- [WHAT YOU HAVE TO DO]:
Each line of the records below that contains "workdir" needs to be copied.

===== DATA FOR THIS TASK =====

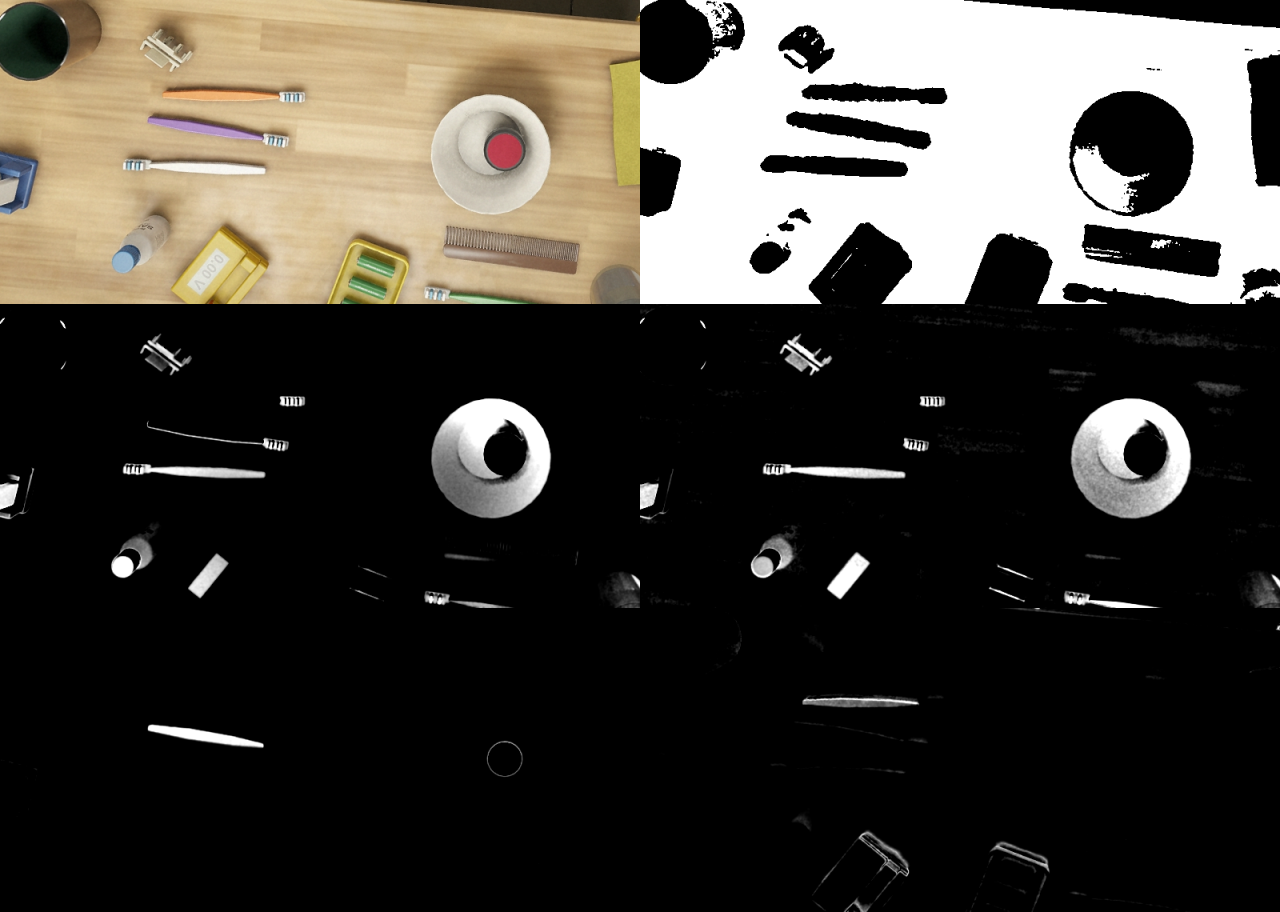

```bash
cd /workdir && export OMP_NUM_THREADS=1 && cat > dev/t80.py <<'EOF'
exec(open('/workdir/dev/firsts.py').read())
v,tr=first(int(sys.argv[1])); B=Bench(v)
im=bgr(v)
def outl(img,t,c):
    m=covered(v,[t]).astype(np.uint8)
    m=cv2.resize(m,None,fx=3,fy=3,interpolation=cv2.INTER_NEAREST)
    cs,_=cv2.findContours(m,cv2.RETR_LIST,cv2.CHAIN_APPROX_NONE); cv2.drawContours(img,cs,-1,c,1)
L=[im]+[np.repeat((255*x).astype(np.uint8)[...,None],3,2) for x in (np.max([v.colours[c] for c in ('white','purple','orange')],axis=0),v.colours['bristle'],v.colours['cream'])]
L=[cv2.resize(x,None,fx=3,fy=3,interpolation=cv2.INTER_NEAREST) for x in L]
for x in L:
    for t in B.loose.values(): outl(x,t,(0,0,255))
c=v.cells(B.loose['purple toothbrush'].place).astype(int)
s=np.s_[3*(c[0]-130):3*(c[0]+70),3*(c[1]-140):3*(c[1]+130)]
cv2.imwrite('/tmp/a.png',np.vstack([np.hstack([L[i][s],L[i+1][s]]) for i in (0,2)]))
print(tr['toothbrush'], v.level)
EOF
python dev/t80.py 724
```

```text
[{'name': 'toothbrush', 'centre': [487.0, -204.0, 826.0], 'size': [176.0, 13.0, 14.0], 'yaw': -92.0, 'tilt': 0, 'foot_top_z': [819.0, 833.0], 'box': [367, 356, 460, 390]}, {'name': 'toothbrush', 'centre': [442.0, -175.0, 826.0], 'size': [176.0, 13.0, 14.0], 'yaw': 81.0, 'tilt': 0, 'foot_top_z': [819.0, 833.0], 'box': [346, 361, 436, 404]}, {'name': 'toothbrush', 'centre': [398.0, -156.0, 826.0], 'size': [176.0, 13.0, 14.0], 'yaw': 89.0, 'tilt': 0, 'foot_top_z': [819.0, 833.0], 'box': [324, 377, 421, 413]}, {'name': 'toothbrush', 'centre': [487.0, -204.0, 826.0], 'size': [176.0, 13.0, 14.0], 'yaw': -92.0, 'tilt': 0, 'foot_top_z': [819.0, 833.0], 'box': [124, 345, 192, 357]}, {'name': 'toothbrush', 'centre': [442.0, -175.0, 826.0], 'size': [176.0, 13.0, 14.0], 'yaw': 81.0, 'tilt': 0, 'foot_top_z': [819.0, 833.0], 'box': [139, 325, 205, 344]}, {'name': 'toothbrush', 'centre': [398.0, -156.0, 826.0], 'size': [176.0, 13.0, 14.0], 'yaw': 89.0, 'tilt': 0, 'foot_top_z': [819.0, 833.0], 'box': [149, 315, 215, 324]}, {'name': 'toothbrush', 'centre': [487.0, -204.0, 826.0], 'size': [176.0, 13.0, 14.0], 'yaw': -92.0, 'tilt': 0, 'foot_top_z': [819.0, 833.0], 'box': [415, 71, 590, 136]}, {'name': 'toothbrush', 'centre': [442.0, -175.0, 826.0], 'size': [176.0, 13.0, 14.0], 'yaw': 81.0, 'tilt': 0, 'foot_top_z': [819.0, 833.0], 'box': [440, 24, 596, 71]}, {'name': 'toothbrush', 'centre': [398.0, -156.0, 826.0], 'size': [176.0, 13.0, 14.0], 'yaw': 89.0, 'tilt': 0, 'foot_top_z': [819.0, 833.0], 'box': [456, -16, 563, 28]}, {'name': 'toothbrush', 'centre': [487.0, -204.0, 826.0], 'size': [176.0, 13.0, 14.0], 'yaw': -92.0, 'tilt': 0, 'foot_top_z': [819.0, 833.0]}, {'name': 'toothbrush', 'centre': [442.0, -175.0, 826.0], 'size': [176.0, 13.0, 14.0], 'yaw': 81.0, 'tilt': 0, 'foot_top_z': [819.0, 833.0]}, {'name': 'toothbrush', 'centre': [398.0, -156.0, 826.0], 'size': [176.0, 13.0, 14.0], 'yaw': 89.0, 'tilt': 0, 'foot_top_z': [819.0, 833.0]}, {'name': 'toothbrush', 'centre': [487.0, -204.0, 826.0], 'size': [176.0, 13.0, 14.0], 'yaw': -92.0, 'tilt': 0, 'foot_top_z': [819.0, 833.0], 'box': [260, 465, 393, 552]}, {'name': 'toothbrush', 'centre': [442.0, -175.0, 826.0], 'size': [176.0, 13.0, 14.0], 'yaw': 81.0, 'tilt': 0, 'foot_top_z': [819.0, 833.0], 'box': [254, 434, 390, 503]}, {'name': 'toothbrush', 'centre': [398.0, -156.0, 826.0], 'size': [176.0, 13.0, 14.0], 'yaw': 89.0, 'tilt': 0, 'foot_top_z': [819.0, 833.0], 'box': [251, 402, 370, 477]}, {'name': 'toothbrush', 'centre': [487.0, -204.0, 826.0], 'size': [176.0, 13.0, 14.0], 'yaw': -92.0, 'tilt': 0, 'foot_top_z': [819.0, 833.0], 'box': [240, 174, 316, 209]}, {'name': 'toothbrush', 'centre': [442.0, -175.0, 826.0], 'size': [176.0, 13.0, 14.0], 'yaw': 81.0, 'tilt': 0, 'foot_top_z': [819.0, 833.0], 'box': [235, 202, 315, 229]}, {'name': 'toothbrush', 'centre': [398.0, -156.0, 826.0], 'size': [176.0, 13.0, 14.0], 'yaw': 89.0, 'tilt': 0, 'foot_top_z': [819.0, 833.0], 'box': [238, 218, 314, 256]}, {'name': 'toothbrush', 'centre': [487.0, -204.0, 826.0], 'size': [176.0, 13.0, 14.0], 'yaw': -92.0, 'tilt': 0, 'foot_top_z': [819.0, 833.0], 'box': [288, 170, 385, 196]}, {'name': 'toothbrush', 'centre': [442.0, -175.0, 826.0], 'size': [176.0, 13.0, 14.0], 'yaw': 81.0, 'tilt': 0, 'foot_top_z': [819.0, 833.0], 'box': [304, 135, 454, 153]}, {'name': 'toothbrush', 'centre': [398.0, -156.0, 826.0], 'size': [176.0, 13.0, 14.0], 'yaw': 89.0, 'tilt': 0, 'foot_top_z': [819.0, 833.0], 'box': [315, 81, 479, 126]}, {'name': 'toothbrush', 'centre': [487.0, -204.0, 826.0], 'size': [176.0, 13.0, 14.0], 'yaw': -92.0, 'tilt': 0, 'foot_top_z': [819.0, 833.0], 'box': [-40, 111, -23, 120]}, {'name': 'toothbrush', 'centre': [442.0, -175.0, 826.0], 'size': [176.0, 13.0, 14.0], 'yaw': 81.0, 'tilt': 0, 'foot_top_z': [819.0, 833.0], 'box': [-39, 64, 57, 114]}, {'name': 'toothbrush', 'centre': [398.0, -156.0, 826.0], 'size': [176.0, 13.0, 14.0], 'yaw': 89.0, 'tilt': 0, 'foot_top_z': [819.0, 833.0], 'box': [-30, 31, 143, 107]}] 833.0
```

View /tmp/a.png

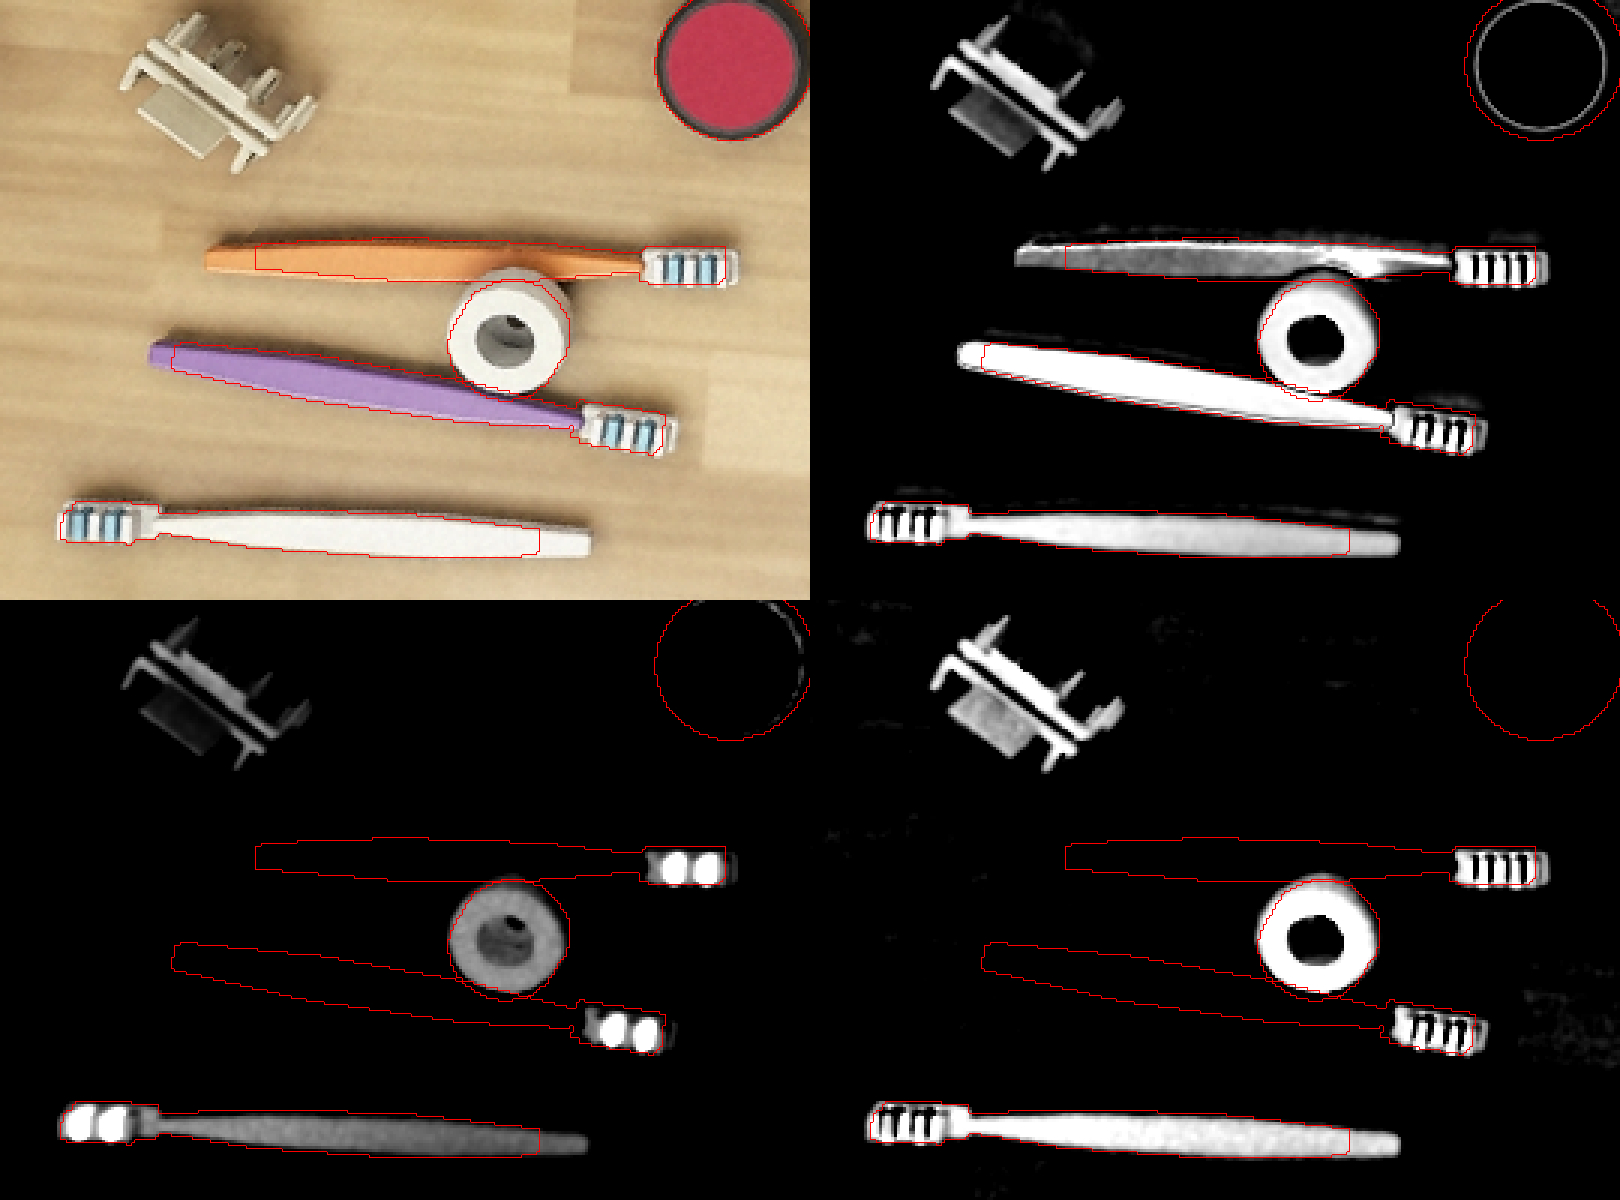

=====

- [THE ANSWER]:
cd /workdir && export OMP_NUM_THREADS=1 && cat > dev/t80.py <<'EOF'
exec(open('/workdir/dev/firsts.py').read())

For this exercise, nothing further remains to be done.